Mass layoffs, which ticked up at the Bureau of Labor Statistics here, are for everyone. Except Wall Street and arms makers.

Mass layoffs occur for everyone else but not at weapons plants. And mass layoffs are now always threatened for public sector union workers, something prescribed as belt tightening as well as shared sacrifice and pain. This is fork-tongued speak. Like Wall Street, no sharing of pain ever comes to weapons makers. They are exempt.

Take General Dynamics Land Systems in Sterling Heights, Michigan.

Unemployment is abominable in Michigan. And it is also very bad in Macomb County, part of the Detroit metro-area, where General Dynamics Land Systems design bureau and corporate headquarters is located.

Michigan’s unemployment rate is 11.7 percent, as noted by the US Bureau of Labor Statistics here. Statistically, it stood out in this report because of the rate of change, which has been greater than most of the rest of the country. While the rate has decreased faster, it is not because Michigan has a good jobs creation program. The rate of change downward is due to a decline in the population of the state.


Unemployment is terrible in Macomb County, Michigan. Unless you work for General Dynamics designing armored fighting vehicles. (Data from the St. Louis Fed here.)

The M1 Abrams tank manufactured by General Dynamics Land Systems is not particularly useful in the war on terror. We were attacked by suicide commandos using boxcutters on 9/11. al Qaeda has no armored fighting vehicles. The M1 tank went into action when we attacked a country that didn’t attack us in a war sold on a variety of now very famous frauds.

The M1 tank also had a visible role in the Egyptian revolution. But while it did no harm it was not really on the side of the people who brought down Hosni Mubarak.

In Macomb County, threatening public workers with layoffs is noticeable in the news. Articles oncoming layoffs at municipalities hurt by the economic collapse is also a common feature in Michigan newspapers in nearby Oakland and Wayne counties.

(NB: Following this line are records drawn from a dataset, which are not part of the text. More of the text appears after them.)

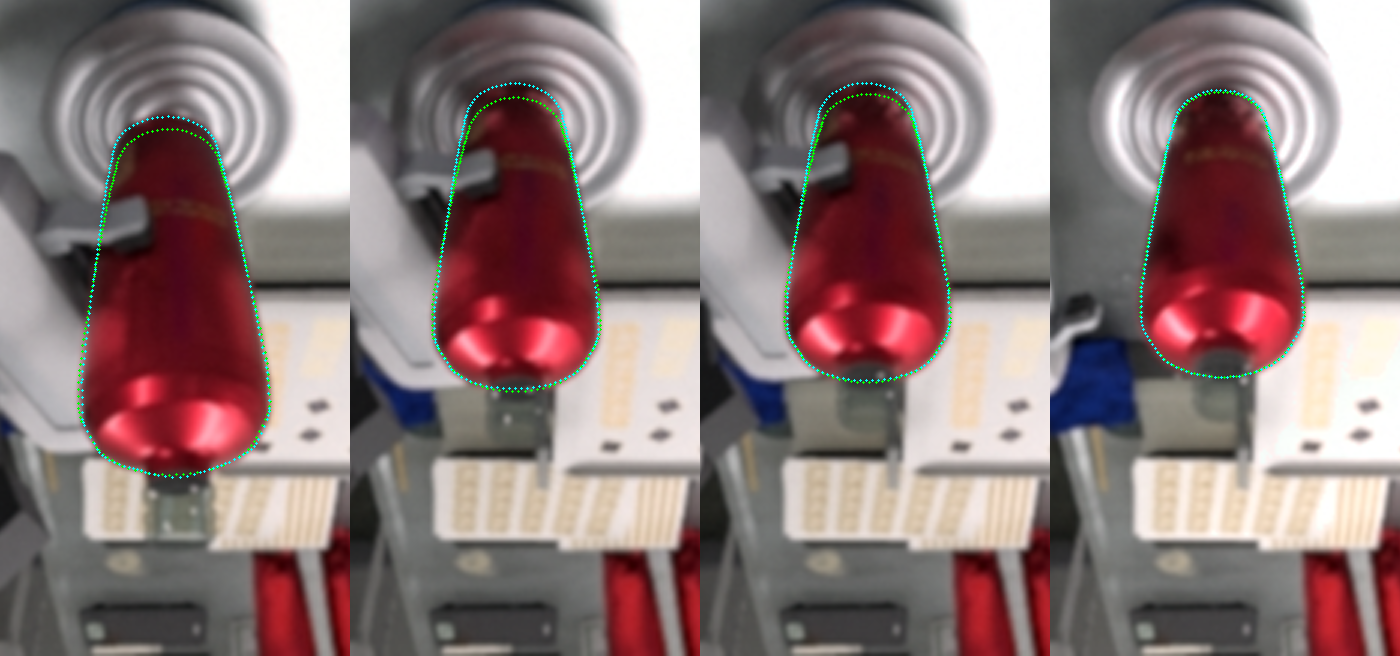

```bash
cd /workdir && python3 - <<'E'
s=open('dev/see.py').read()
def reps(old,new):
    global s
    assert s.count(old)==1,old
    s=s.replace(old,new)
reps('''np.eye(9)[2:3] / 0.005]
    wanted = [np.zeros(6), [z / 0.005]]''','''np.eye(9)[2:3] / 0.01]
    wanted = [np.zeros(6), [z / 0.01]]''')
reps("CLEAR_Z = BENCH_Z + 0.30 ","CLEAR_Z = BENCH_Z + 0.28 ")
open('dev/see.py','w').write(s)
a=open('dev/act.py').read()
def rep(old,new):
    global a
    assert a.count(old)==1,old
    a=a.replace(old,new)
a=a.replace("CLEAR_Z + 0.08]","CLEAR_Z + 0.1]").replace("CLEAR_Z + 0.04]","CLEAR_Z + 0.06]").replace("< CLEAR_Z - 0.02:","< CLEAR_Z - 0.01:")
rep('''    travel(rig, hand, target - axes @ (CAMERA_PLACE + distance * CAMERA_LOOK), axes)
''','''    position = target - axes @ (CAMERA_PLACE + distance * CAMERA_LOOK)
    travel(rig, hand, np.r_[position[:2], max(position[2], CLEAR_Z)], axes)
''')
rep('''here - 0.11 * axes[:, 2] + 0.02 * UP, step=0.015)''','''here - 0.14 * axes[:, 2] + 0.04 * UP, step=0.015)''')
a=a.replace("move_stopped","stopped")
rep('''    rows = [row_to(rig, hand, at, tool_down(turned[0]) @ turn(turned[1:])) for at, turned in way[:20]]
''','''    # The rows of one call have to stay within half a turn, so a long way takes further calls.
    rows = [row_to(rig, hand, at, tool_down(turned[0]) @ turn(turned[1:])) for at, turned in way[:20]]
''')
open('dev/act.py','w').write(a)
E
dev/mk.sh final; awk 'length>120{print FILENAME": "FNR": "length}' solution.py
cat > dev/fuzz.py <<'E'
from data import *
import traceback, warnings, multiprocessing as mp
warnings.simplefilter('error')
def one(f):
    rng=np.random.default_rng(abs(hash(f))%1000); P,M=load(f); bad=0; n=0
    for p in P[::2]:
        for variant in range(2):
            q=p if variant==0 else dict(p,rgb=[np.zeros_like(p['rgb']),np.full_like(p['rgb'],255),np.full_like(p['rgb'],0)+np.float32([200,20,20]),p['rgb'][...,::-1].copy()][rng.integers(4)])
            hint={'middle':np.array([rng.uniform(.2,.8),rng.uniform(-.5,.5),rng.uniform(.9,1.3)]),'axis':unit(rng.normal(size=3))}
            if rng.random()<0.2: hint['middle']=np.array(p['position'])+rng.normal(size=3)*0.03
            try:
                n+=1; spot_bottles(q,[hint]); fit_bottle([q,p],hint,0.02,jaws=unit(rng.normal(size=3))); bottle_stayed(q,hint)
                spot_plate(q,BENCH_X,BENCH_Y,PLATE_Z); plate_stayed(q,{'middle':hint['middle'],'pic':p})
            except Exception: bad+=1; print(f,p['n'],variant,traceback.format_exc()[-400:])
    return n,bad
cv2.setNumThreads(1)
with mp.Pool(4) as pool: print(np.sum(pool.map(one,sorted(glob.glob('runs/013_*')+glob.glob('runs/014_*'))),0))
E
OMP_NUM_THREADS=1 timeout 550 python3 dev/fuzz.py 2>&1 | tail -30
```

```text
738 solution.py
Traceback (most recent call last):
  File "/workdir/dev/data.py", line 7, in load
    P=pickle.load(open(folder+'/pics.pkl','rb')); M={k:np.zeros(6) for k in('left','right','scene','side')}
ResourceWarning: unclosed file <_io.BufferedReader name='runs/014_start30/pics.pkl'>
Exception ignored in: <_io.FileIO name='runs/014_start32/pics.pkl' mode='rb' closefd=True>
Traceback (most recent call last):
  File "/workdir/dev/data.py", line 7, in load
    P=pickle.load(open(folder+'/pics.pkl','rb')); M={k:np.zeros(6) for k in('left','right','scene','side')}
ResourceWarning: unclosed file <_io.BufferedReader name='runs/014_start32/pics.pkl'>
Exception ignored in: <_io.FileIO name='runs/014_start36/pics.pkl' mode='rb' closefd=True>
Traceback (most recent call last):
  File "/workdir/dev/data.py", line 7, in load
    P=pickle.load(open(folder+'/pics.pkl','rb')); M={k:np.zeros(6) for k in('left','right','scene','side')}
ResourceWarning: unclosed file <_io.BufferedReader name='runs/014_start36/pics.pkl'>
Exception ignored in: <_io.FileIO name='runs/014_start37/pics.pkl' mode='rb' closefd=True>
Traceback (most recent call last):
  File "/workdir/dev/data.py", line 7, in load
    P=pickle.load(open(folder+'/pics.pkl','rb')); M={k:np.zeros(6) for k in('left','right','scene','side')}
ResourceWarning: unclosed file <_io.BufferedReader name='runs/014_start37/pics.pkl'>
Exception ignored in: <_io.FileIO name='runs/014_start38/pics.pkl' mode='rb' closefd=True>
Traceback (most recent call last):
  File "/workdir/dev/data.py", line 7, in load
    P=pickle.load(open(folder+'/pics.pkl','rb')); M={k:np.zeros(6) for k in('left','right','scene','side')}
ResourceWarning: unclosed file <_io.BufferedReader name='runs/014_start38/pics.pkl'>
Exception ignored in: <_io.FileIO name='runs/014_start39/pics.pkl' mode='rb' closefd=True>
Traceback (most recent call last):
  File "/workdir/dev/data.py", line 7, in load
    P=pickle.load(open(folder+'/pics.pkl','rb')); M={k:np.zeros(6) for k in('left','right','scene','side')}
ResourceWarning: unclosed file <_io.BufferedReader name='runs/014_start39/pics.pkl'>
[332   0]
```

This recent news item from a place called Clinton Township says:

Clinton Township Supervisor Bob Cannon recommended that three police officers and 12 firefighters be laid off in the 2011-2012 fiscal year budget to help the two departments’ struggling bottom lines.

The board is expected to vote on the budget and possible cuts on March 21, and will make another decision that night on a federal grant that could re-hire seven firefighters already laid off last year.

Cannon made the recommendation at a Feb. 22 public hearing on the budget.

From the city of Troy, in neighboring Oakland County, we read this:

The city projects a $6.2 million budget deficit in 2010-2011, $6 million in 2011-2012 and $3.2 million in 2012-2013.

Under Option One of the restructuring plan, there would be no police layoffs until 2011-2012, when four police officers would be laid off. In 2012-2013, 29 police officers are slated for layoff, 14 in 2013-2014, for a total of 47 police layoffs.

The plan calls for reducing library staff by 39 people in 2010-2011 and 69 in 2011-2012.

The Parks and Recreation Department would also be eliminated in phases …

Armored fighting vehicles — special! Libraries, parks and recreation for children and civilians, not so much.


Unemployment has been craptastic in Allen County, Ohio! Except for the General Dynamics tank-making facility in Lima, the county seat.

“Ohio Fraternal Order of Police (FOP) President Jay McDonald hosted a press conference in Lima to highlight how Congressman John Kasich’s tax plan for Ohio would force local tax increases or lead to layoffs in public safety departments, according to a media release Thursday,” reads this bit of news from the web.

“Congressman [John Kasich’s] tax plan for Ohio would continue the damage he wreaked on the state during his time in Washington and on Wall Street … Similar to how Kasich’s support of outsourcing through unfair trade deals like NAFTA led to hundreds of thousands of layoffs in Ohio, his tax plan would force layoffs in our schools, and just as alarmingly, our police and fire departments.”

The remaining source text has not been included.